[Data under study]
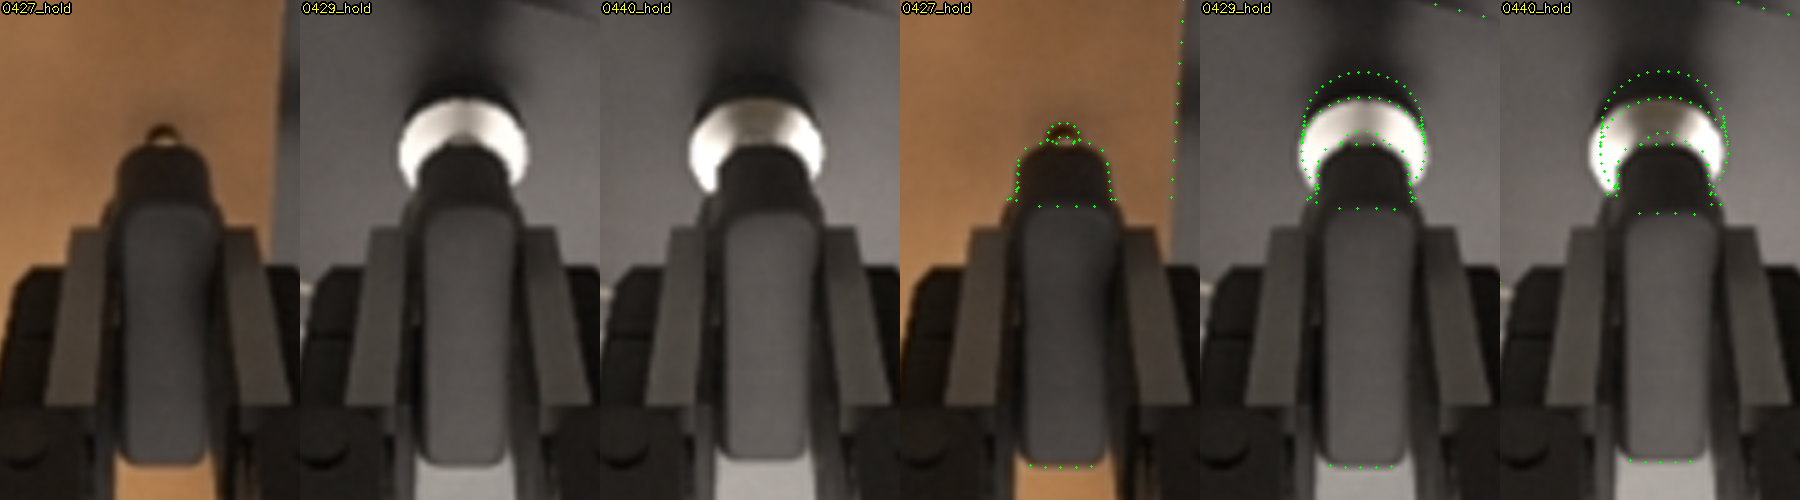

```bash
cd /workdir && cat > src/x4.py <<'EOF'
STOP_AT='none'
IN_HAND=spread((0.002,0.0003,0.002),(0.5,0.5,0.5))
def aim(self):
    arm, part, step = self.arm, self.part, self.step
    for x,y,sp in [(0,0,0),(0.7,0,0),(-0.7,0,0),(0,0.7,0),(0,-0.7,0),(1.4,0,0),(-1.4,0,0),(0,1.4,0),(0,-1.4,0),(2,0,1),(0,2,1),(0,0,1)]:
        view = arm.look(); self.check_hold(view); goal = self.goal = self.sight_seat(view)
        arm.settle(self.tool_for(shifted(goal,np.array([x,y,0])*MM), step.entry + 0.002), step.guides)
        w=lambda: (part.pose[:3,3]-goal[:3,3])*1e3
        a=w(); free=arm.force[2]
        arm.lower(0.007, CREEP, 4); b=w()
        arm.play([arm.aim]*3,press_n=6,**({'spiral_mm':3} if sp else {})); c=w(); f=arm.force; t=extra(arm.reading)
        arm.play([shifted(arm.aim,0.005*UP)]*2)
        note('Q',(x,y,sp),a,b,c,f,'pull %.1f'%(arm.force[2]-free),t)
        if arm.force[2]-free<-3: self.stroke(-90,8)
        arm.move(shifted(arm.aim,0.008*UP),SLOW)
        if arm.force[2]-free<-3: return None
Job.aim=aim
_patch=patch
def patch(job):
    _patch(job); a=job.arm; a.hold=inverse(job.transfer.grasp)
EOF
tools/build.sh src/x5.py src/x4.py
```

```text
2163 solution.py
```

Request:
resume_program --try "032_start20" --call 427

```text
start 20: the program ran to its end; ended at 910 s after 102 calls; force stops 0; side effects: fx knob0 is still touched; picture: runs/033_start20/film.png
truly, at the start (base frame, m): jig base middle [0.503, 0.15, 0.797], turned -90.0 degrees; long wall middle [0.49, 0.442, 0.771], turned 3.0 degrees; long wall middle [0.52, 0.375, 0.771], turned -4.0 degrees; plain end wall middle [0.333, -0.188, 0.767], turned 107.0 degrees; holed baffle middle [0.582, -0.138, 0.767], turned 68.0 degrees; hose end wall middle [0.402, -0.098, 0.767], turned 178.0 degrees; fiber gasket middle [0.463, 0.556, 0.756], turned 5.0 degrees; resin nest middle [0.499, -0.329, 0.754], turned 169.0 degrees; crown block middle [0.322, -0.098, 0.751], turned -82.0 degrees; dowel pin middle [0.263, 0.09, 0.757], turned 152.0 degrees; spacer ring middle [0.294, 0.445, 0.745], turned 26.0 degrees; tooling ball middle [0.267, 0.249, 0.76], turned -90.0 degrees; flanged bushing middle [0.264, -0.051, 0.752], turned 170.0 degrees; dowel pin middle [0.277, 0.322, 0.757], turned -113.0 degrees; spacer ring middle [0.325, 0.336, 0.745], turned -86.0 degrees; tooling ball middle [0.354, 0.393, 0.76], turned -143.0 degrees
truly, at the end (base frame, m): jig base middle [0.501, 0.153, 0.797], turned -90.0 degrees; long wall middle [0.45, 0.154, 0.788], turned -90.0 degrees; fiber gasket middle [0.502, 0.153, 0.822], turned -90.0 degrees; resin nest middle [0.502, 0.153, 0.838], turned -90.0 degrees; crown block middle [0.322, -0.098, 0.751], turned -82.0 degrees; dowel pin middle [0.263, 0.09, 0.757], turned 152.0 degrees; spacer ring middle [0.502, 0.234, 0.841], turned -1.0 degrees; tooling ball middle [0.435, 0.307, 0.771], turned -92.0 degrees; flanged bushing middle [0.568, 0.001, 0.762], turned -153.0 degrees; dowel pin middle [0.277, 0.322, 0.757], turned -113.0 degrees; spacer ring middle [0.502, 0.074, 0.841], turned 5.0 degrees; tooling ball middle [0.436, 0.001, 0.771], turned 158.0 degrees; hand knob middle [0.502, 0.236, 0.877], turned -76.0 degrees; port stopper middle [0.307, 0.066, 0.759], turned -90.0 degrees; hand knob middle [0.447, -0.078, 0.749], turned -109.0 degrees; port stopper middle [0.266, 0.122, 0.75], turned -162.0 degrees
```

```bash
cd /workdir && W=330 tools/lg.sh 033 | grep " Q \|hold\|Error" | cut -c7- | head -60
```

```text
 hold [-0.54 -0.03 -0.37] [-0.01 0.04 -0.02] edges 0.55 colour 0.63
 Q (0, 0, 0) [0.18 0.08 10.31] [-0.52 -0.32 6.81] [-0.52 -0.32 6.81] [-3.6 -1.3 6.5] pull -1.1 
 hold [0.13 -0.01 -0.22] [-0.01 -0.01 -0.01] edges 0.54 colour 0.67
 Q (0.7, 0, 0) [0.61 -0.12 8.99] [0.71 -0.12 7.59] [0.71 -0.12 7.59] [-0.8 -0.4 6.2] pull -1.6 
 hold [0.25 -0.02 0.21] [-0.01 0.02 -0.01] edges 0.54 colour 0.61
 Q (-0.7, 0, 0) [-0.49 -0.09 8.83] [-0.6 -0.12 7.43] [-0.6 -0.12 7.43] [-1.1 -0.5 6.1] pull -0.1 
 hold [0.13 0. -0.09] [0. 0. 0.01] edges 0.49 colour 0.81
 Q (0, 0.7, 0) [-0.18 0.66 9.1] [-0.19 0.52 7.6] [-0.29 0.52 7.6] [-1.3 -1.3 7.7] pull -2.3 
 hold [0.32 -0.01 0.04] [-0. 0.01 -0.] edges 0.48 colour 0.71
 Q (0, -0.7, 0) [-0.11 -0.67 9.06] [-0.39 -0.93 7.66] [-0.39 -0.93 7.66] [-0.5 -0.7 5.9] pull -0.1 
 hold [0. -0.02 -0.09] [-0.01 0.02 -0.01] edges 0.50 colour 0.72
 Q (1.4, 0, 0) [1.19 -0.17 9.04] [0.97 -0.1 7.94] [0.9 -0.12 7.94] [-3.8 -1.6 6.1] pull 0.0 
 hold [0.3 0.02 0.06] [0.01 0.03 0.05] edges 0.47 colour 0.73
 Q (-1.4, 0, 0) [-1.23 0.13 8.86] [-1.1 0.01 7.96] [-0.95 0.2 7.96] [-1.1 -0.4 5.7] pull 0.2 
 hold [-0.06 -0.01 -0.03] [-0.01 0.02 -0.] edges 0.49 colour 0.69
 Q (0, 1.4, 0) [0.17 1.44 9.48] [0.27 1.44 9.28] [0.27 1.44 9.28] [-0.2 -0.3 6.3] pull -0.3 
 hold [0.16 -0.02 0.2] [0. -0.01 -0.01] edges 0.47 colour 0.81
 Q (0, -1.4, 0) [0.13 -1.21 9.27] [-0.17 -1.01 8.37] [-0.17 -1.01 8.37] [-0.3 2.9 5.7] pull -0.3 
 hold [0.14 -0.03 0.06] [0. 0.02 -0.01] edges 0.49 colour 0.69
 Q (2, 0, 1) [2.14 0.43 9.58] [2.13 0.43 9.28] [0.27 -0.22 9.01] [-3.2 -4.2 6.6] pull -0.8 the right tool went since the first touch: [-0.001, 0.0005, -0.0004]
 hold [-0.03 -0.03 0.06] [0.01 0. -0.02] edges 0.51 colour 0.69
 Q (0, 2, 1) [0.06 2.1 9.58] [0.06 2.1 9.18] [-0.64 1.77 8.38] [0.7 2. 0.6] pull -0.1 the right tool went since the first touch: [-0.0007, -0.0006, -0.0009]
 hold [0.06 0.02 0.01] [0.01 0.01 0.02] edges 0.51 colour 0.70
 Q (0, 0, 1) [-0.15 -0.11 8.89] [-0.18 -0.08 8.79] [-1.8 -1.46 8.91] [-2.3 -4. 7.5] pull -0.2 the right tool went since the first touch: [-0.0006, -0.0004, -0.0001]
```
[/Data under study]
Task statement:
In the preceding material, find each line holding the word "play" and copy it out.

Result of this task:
        arm.play([arm.aim]*3,press_n=6,**({'spiral_mm':3} if sp else {})); c=w(); f=arm.force; t=extra(arm.reading)
        arm.play([shifted(arm.aim,0.005*UP)]*2)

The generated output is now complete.